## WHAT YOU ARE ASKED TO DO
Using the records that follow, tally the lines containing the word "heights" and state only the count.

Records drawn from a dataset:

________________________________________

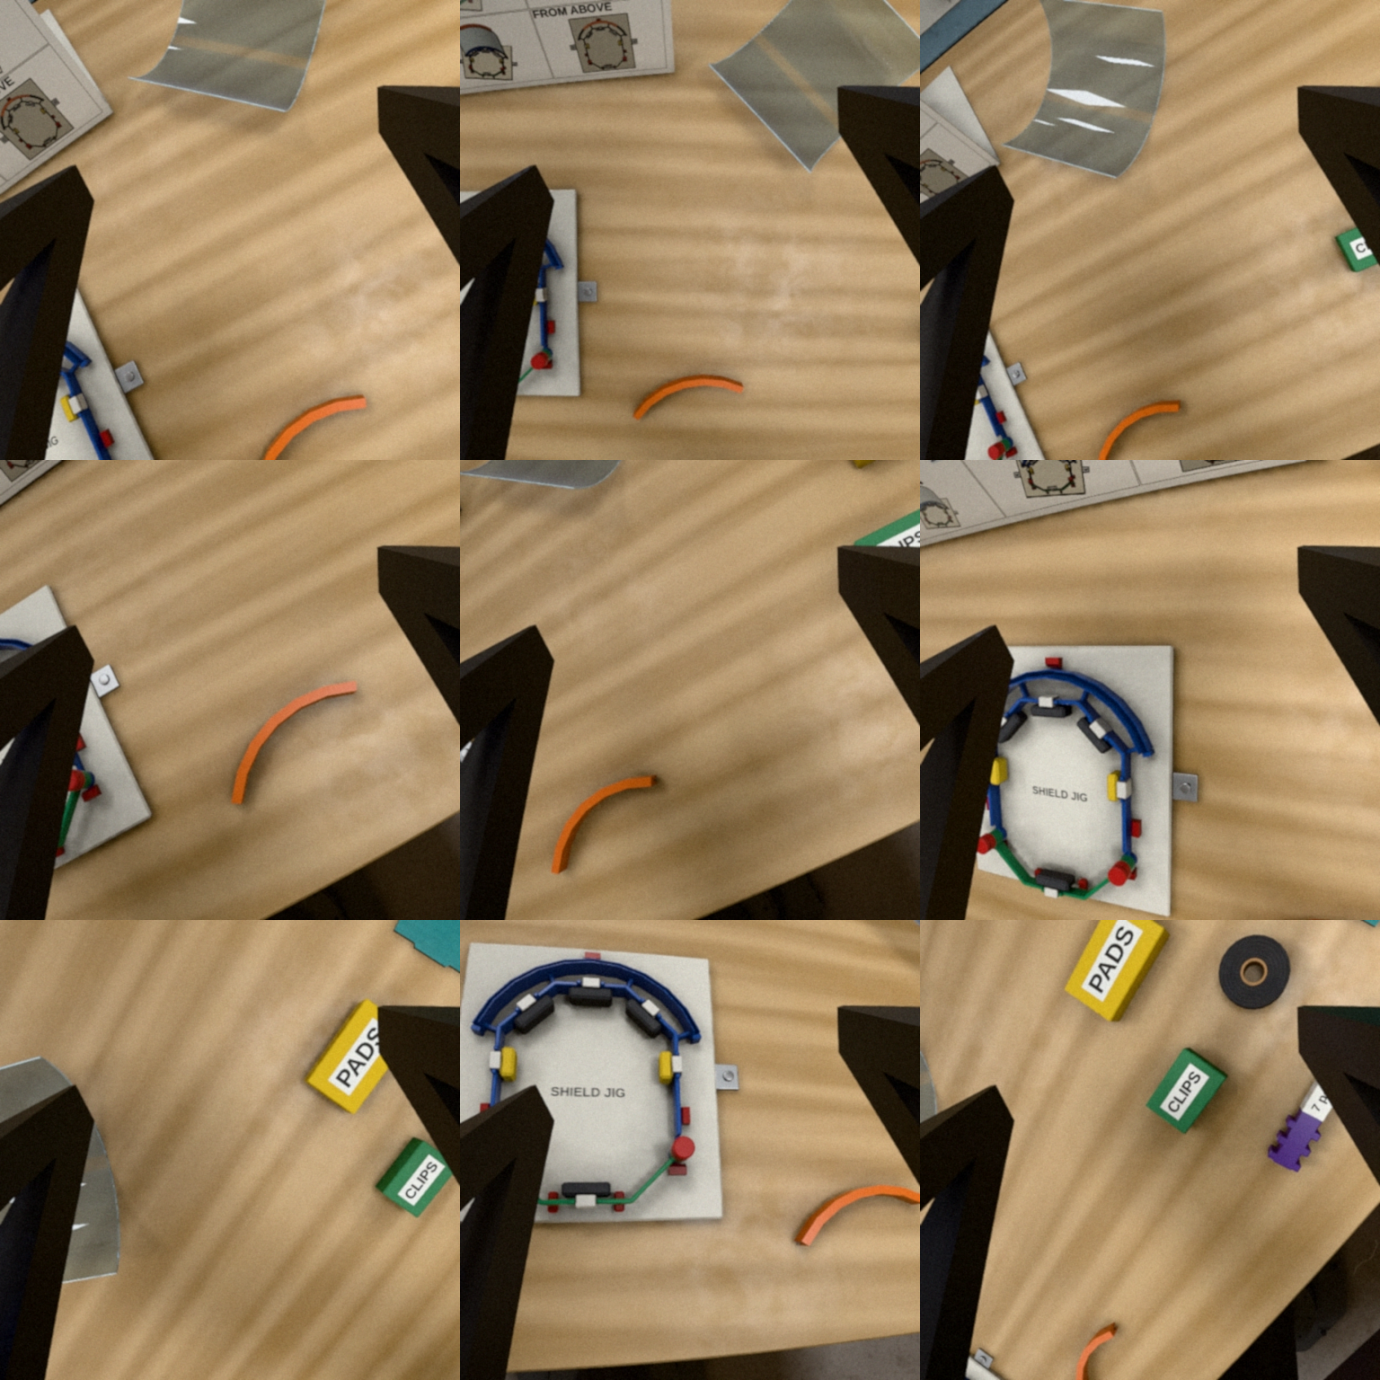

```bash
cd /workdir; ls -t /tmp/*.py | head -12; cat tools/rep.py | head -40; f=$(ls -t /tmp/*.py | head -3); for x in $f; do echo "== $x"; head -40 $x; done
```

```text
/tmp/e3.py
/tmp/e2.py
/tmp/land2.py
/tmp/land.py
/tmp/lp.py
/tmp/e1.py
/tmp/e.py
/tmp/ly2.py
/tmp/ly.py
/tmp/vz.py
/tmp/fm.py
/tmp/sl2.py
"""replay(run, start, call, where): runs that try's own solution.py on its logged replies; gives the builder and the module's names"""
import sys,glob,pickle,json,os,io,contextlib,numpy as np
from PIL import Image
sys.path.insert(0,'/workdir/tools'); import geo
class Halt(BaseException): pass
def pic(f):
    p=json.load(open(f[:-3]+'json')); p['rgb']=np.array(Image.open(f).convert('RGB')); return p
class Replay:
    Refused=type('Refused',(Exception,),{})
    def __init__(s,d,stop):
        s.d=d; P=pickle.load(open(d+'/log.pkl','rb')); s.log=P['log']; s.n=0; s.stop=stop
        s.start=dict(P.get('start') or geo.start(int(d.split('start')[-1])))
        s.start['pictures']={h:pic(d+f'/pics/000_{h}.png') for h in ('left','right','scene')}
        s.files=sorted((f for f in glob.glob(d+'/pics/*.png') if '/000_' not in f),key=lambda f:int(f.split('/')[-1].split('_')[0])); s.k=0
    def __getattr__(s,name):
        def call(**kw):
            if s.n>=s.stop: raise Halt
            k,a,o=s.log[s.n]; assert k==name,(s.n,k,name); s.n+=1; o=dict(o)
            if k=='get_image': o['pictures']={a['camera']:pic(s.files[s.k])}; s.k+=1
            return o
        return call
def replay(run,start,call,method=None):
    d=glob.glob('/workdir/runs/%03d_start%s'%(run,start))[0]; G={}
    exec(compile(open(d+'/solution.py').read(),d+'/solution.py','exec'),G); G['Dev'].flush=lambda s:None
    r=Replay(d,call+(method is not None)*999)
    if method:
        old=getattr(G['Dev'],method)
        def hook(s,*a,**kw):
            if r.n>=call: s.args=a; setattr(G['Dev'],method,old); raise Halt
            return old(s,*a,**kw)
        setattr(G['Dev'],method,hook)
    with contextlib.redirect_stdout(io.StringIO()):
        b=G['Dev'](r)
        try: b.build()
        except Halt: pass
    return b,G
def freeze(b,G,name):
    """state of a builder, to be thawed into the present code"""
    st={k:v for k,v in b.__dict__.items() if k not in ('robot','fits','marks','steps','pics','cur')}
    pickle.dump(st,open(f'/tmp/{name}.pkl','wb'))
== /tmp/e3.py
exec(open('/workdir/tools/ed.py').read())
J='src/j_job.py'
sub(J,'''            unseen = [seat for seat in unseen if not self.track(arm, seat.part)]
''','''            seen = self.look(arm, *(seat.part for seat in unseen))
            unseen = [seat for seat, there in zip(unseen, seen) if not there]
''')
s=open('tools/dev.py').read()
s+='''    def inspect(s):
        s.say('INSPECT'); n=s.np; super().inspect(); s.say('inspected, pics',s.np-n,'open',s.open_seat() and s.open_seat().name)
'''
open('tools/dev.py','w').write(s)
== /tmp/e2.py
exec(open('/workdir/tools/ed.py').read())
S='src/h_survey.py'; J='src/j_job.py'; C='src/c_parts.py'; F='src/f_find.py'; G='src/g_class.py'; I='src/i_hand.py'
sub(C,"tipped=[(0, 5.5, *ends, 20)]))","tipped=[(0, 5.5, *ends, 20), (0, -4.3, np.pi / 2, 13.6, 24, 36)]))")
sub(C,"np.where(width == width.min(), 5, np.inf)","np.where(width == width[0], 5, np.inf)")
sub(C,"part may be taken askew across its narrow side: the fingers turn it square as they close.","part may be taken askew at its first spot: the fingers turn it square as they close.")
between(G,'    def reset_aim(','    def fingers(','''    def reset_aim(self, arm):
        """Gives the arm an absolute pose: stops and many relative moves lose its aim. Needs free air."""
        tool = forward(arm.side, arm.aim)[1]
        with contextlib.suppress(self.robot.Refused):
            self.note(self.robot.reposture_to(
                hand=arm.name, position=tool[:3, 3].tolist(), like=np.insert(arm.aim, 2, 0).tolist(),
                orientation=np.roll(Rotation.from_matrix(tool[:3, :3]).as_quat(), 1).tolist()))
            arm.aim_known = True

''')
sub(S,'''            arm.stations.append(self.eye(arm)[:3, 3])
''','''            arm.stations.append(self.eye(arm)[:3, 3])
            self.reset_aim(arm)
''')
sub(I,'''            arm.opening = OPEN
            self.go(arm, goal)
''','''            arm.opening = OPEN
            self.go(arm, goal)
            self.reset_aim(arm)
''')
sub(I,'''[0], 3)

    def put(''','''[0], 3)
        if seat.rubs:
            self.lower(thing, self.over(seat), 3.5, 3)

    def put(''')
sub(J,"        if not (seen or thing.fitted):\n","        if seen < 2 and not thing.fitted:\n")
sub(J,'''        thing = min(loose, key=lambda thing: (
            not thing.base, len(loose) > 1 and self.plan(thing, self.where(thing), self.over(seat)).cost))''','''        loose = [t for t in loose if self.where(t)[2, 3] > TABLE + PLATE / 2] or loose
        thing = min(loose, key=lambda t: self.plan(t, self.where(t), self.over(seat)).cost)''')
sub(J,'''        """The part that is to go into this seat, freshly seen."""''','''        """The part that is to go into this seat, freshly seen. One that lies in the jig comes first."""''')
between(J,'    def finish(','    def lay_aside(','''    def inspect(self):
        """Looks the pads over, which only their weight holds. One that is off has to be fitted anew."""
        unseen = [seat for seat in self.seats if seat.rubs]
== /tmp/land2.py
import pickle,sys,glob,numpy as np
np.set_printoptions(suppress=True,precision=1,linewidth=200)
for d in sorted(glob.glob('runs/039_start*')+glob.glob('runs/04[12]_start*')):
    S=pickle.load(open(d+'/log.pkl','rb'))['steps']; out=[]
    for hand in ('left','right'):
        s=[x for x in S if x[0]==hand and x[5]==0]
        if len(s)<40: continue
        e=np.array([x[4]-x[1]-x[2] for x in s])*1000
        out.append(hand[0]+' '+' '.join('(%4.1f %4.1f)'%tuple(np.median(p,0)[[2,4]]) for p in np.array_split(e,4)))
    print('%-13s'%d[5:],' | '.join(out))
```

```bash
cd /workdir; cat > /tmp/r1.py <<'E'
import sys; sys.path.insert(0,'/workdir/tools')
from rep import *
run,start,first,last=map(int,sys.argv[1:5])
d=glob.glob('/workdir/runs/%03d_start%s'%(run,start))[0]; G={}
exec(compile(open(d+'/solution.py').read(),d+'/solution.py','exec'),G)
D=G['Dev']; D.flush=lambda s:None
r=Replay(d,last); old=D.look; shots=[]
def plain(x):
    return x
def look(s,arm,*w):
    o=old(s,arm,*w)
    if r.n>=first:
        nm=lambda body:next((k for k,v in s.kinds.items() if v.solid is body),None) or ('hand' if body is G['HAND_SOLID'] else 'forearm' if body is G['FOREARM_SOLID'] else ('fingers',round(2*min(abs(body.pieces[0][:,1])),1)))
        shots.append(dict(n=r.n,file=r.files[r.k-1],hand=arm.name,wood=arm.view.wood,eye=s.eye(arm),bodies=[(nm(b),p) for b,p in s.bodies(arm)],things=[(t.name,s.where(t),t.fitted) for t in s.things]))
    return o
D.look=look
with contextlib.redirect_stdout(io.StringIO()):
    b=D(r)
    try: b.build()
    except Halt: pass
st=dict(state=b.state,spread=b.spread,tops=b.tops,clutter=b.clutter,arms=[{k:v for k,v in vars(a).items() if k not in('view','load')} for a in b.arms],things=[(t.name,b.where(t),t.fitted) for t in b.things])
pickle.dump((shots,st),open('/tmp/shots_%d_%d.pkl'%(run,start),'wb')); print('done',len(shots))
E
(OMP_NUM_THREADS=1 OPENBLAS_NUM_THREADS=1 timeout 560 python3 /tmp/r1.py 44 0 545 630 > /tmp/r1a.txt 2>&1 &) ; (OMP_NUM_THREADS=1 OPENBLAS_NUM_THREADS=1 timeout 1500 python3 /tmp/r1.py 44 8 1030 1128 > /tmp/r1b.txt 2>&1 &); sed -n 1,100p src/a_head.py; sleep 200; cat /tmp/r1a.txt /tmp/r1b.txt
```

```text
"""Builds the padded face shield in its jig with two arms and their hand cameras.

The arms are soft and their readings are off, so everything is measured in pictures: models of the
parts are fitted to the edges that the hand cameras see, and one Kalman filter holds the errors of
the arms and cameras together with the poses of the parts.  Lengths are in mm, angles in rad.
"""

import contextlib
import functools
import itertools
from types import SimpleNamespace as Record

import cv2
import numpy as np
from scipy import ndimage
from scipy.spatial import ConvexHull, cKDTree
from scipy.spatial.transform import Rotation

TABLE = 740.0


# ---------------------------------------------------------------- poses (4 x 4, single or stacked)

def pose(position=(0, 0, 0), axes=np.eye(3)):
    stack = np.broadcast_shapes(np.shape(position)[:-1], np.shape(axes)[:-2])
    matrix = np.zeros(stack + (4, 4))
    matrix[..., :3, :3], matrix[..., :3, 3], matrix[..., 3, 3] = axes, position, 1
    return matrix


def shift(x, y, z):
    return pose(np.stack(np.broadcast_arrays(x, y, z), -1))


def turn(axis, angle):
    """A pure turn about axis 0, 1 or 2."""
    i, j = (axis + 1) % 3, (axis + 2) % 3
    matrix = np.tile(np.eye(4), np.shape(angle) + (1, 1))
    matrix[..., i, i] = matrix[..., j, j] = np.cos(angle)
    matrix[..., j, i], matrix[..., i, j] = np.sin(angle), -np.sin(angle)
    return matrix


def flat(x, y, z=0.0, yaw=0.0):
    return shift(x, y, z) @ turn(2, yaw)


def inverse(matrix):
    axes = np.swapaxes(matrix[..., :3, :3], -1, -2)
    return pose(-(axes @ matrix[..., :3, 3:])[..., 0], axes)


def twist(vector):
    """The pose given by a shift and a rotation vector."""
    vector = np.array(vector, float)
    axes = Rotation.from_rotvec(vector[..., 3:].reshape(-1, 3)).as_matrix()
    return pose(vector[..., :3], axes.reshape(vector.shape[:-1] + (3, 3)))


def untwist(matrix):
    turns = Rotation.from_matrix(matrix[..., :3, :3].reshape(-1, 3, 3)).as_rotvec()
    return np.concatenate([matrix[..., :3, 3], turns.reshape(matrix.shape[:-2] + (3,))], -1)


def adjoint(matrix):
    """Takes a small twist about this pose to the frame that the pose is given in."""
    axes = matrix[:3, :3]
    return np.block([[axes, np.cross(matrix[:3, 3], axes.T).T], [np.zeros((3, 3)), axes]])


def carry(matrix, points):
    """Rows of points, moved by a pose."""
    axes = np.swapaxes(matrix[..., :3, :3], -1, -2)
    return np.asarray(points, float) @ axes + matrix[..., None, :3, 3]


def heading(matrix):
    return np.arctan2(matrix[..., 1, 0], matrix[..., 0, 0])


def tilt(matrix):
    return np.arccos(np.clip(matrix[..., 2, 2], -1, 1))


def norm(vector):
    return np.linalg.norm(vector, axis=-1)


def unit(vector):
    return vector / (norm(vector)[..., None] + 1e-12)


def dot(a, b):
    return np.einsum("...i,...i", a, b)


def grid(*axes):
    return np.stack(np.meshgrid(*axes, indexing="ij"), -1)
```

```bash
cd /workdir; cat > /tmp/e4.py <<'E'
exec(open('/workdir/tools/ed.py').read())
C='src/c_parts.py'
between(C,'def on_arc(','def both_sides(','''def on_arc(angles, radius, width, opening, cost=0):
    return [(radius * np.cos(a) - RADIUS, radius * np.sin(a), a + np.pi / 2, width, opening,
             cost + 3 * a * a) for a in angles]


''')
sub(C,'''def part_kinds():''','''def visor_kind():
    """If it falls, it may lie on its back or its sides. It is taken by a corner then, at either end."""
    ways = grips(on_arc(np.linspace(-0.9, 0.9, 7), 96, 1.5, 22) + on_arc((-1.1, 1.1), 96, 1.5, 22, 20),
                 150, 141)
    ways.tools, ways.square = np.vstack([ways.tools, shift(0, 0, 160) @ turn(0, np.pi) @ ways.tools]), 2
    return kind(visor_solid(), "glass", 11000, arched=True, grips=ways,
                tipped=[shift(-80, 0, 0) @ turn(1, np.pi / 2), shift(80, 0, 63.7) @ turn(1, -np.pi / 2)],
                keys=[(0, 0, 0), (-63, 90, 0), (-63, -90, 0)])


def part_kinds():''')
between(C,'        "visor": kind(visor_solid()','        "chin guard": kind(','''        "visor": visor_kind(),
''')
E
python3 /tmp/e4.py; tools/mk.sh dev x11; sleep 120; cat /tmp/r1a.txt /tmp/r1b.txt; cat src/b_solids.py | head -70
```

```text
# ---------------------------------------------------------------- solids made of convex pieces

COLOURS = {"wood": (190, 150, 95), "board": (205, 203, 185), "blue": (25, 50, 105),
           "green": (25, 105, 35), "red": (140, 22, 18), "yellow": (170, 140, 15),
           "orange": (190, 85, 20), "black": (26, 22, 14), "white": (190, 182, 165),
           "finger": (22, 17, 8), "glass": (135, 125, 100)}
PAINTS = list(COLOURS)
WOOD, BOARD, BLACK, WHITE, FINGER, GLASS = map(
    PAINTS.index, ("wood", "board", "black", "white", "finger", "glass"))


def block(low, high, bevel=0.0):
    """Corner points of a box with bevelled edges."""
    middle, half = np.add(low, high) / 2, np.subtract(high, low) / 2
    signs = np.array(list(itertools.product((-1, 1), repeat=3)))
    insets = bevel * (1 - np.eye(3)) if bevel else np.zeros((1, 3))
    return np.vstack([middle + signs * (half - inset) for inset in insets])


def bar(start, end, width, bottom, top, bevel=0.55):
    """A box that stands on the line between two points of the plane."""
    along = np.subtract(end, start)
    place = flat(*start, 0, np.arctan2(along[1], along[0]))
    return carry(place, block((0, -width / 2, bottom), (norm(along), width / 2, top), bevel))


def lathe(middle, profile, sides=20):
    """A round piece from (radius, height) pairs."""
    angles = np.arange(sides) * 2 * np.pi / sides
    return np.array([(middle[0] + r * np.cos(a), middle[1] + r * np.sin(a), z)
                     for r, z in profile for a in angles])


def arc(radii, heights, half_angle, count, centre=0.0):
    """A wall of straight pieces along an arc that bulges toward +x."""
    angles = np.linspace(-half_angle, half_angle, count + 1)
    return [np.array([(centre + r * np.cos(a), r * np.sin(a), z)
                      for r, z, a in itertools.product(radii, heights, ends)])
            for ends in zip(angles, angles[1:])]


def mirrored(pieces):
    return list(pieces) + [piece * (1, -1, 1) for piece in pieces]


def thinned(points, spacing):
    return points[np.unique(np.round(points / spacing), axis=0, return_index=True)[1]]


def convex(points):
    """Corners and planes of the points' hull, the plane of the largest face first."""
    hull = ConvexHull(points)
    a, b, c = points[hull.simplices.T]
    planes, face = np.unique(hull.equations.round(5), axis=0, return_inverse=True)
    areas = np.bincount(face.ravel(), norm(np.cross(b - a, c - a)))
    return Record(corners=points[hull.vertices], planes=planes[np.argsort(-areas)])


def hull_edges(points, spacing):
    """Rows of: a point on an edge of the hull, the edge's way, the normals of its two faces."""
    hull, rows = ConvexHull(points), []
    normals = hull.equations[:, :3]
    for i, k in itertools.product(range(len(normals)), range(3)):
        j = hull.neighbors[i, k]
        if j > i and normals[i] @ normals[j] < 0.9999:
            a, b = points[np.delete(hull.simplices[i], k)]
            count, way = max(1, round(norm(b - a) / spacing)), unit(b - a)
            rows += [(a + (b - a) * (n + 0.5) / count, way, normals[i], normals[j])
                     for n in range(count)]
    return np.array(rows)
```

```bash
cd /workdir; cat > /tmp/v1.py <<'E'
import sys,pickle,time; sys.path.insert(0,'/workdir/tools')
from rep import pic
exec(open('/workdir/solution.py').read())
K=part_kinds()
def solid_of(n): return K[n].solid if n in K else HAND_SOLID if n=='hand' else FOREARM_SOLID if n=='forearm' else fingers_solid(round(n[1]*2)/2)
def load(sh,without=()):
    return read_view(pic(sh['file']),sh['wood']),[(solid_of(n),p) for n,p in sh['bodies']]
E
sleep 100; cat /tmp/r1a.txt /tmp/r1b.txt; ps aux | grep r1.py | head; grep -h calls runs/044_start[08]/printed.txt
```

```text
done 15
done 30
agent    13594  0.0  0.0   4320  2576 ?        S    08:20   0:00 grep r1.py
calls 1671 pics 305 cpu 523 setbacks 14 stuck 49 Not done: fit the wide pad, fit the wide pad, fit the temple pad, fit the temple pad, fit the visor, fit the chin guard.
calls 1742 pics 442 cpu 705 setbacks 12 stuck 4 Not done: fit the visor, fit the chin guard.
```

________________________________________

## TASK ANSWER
2